A total of 40,496 people in the UK have died from coronavirus as of 9 May, according to official figures, though data suggests there has been close to 51,000 excess deaths.
In the first six weeks of the outbreak, 108,345 deaths were registered by the Office for National Statistics for England and Wales – which is 46,494 more than the five-year average over the same period.
Covid-19 was responsible for 33,257 of these deaths, or 71.5 per cent, the ONS said.
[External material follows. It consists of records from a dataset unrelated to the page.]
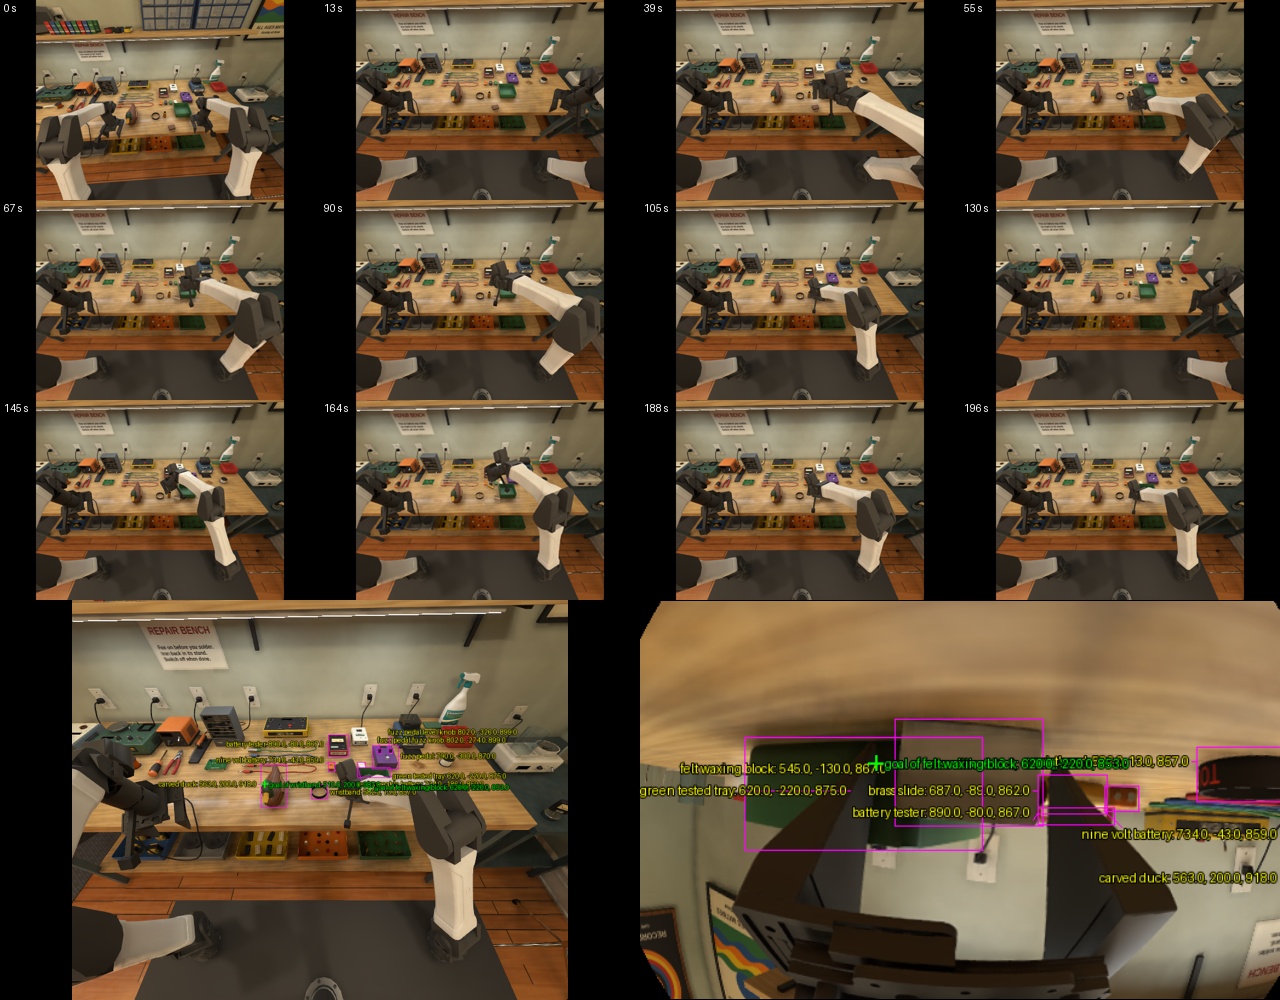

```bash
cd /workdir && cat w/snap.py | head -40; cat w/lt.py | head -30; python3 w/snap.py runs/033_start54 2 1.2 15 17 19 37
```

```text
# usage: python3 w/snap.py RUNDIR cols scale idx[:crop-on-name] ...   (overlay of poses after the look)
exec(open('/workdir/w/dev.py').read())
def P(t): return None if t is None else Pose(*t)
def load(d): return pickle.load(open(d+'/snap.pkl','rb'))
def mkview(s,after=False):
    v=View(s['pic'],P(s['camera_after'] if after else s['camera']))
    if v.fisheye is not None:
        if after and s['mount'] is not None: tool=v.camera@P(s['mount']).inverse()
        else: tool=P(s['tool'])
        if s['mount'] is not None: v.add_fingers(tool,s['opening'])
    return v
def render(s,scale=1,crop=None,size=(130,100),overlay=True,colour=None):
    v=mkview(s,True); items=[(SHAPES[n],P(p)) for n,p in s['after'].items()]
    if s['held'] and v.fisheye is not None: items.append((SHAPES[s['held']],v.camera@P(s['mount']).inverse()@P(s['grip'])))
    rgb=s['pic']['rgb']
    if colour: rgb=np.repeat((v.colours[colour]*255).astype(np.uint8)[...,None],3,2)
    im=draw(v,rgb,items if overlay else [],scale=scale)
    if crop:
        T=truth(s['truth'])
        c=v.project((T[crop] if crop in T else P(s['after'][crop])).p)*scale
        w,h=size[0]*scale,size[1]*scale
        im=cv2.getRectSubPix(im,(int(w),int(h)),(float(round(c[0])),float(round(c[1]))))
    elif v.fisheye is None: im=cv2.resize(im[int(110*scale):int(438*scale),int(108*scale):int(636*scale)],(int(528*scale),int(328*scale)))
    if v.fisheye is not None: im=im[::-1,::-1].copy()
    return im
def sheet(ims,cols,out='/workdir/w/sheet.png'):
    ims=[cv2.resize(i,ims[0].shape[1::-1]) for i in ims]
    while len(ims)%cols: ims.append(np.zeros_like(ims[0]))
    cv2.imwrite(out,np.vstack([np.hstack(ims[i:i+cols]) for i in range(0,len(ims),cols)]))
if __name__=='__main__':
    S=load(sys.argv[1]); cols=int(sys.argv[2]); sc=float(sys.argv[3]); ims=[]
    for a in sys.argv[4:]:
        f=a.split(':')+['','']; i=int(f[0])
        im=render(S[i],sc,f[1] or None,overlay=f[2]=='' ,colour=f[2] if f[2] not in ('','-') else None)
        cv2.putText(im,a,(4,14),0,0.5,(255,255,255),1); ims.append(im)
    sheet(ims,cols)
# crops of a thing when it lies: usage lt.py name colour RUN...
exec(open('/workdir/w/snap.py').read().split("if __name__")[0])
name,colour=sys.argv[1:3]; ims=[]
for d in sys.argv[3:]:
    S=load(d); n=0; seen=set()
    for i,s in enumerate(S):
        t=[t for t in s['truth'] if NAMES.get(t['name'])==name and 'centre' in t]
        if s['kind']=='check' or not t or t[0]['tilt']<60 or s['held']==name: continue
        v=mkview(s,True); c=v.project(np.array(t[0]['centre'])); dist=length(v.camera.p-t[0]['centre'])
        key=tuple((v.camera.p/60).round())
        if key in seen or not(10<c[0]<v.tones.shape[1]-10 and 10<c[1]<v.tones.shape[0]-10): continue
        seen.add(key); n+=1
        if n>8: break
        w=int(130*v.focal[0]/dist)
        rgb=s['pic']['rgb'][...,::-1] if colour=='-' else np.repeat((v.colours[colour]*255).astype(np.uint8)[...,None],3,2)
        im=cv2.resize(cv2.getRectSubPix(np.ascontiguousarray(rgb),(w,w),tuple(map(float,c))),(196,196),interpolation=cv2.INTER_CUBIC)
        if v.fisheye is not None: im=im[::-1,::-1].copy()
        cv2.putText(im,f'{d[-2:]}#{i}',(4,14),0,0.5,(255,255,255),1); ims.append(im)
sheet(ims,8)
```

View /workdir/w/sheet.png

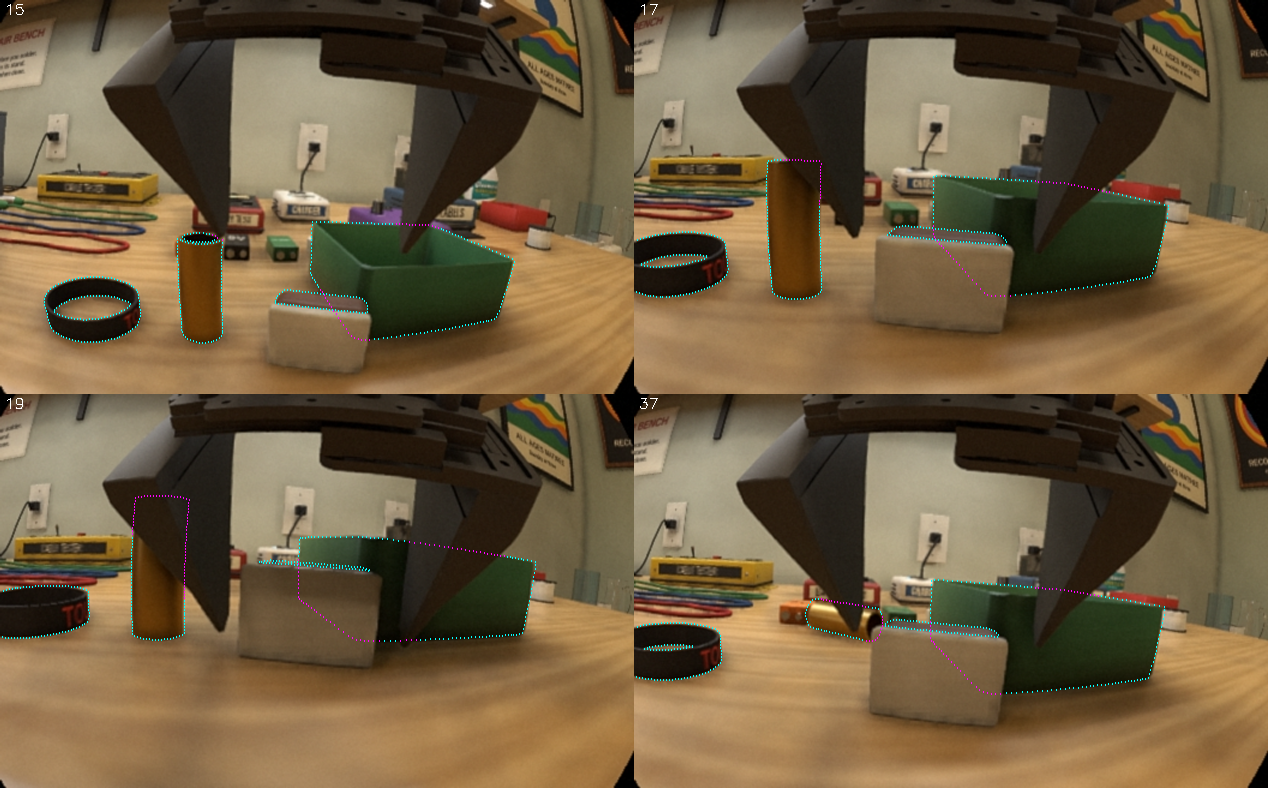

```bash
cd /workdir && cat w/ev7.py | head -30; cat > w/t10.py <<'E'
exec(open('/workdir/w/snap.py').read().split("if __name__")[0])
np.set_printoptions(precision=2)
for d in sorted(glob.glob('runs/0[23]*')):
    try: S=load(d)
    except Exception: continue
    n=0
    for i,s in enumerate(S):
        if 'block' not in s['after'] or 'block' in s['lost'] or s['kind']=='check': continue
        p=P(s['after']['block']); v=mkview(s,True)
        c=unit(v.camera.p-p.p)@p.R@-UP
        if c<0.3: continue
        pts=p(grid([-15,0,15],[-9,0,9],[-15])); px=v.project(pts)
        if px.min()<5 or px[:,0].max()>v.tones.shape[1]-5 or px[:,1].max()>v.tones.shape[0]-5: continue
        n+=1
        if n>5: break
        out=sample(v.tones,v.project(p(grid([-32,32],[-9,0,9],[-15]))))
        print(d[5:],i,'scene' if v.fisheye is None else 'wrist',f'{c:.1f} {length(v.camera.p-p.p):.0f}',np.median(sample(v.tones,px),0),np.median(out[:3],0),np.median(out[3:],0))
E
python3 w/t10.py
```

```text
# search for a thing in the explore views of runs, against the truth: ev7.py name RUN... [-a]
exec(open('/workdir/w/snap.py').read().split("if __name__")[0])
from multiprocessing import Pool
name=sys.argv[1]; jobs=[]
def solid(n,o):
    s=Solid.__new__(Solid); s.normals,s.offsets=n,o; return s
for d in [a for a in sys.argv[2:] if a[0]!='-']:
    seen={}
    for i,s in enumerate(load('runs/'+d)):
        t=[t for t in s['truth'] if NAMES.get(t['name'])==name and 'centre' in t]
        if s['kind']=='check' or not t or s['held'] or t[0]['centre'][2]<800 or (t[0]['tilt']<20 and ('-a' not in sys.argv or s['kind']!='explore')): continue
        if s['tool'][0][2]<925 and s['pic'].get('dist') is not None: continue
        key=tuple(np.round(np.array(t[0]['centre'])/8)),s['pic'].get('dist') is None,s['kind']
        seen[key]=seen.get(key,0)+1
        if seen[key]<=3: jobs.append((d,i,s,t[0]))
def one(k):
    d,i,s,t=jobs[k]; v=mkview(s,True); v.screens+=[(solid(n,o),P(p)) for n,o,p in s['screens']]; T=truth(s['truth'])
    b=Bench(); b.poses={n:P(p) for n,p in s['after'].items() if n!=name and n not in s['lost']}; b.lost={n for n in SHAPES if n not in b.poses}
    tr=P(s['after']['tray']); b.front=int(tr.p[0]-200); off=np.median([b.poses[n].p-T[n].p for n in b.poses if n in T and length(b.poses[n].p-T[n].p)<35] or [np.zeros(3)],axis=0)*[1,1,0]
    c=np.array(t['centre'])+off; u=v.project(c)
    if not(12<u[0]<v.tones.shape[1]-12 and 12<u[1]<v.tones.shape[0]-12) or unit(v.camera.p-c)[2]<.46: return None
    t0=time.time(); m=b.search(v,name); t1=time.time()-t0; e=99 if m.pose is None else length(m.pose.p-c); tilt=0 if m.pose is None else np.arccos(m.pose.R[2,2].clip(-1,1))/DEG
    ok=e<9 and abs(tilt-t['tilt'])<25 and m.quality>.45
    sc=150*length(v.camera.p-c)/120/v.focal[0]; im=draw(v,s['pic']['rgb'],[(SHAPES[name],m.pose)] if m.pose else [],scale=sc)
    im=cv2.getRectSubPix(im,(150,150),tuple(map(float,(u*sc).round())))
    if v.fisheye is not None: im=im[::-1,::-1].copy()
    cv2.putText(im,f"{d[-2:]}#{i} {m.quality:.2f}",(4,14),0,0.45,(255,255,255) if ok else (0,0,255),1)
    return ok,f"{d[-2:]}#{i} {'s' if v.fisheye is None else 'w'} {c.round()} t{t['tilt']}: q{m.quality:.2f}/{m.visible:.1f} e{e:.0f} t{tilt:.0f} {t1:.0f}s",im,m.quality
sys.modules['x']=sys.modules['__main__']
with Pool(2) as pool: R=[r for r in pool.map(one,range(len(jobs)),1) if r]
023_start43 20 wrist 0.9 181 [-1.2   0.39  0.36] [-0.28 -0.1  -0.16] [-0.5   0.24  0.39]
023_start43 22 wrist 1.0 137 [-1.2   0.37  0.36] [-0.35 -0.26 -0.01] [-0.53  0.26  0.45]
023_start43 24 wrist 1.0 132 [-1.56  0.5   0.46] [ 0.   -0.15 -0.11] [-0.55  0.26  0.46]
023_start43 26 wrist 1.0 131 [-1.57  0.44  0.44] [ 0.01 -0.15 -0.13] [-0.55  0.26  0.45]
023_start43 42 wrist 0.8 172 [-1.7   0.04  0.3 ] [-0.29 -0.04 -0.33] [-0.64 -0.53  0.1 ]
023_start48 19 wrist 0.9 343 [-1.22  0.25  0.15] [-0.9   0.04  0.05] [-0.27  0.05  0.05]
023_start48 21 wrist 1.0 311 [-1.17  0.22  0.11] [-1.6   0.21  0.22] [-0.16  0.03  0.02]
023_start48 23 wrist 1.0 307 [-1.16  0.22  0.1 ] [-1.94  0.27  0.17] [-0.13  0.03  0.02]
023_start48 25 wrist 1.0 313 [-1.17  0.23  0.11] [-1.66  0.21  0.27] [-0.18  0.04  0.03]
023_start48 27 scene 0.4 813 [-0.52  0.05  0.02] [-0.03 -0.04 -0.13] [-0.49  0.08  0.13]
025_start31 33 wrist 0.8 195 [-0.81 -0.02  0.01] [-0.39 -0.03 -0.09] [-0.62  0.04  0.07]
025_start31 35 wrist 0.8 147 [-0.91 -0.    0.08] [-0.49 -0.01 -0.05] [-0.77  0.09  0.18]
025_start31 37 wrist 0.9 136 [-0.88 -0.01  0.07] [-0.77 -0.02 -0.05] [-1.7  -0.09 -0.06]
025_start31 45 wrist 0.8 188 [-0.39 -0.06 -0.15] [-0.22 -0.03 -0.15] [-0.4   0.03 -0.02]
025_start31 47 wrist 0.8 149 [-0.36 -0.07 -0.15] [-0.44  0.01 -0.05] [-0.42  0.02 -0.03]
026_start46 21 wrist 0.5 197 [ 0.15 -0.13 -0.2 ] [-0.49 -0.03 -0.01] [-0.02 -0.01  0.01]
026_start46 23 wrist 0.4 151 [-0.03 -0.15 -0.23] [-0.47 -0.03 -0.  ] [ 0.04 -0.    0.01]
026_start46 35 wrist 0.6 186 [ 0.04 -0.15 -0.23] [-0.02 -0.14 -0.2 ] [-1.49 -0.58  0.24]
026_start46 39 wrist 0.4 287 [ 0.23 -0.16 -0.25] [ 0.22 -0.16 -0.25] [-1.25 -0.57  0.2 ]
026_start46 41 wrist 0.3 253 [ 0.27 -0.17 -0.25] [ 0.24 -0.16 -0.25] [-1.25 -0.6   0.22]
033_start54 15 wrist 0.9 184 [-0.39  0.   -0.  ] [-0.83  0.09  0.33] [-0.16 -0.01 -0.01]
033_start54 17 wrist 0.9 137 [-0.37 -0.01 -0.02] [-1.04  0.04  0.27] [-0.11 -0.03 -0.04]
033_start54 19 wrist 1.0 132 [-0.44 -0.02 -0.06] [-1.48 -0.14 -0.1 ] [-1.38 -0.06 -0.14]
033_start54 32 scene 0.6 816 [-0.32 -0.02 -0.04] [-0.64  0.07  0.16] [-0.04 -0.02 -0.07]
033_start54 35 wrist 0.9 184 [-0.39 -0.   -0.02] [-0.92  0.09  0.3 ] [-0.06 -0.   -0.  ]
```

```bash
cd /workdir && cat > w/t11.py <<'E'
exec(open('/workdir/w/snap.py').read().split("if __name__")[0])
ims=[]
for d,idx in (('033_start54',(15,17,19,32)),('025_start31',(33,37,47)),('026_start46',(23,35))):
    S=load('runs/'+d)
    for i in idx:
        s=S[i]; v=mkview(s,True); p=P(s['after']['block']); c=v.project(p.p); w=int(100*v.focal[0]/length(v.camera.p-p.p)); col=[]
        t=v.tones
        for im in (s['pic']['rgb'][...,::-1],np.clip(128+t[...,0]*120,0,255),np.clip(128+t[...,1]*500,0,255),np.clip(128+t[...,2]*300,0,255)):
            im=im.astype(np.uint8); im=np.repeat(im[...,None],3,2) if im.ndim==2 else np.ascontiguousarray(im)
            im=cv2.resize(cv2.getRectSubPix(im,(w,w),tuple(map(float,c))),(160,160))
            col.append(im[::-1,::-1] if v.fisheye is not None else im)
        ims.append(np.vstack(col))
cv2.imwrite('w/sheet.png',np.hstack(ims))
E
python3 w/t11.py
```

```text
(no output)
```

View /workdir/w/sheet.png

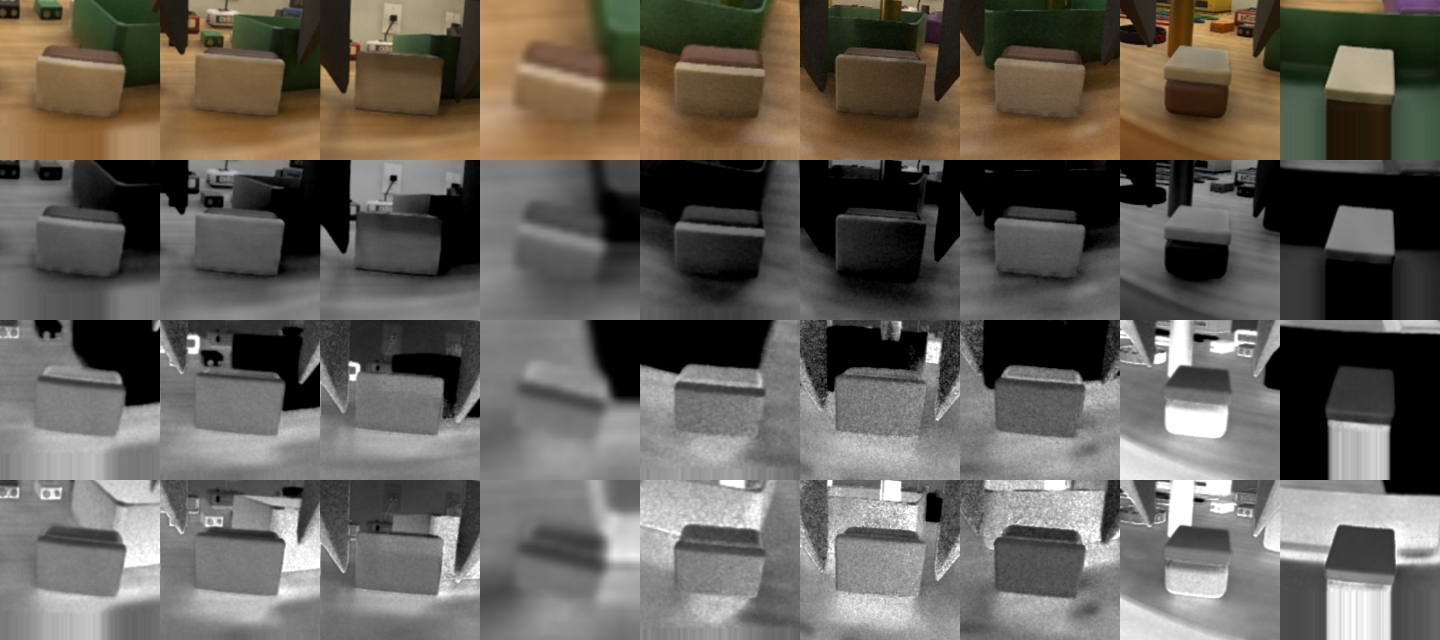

The remainder – the deaths not directly linked with Covid-19 – might have been caused by factors connected with wider changes in England and Wales since the lockdown began: a reluctance on the part of some people to visit a doctor or a hospital, for instance, or the result of long-term health conditions being made worse by having to remain at home.
The ONS said it recorded 17,953 deaths from all causes during the week ending 1 May. While a decrease for the second week running, this was 8,012 more than average.
Speaking to BBC News, ONS statistician Nick Stripe: “That is about 4,000 lower than it was the week before but it is still 8,000 above the average that we would expect to see in this week at this time of year.
“So it is actually the seventh highest weekly total since this data set started in 1993 so we have had four out of the top seven weeks in the last four weeks.”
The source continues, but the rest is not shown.